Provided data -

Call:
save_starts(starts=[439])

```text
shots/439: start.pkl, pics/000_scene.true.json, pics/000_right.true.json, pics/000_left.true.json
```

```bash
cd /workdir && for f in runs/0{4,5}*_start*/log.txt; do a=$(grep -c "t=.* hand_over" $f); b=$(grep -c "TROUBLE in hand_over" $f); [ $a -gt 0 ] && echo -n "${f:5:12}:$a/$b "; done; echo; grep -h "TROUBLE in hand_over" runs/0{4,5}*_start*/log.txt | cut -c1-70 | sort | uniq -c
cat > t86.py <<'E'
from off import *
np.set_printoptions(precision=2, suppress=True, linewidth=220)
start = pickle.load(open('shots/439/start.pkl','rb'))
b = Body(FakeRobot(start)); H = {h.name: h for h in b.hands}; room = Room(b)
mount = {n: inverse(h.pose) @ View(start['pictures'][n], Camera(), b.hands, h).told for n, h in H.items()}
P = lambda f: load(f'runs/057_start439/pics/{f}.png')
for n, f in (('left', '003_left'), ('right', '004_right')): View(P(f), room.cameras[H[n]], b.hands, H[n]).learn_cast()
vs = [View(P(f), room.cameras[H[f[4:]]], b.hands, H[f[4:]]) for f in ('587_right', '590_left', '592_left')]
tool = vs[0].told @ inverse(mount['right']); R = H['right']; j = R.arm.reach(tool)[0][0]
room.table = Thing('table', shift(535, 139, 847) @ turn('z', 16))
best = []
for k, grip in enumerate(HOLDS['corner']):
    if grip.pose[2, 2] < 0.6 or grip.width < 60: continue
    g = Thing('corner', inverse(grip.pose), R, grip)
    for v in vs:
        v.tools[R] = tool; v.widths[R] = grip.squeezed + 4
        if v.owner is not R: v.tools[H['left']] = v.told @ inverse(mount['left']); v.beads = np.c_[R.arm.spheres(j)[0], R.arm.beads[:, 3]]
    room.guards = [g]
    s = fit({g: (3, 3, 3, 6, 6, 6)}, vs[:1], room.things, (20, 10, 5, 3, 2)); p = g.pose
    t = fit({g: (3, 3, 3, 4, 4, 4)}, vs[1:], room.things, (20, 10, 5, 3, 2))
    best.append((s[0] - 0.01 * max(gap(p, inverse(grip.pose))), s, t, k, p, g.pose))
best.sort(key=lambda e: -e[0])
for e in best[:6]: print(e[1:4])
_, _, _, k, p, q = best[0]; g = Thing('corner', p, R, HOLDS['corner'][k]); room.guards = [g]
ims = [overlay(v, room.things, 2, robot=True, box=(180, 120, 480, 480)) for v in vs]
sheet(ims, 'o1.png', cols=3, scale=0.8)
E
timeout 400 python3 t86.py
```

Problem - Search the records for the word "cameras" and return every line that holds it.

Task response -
for n, f in (('left', '003_left'), ('right', '004_right')): View(P(f), room.cameras[H[n]], b.hands, H[n]).learn_cast()
vs = [View(P(f), room.cameras[H[f[4:]]], b.hands, H[f[4:]]) for f in ('587_right', '590_left', '592_left')]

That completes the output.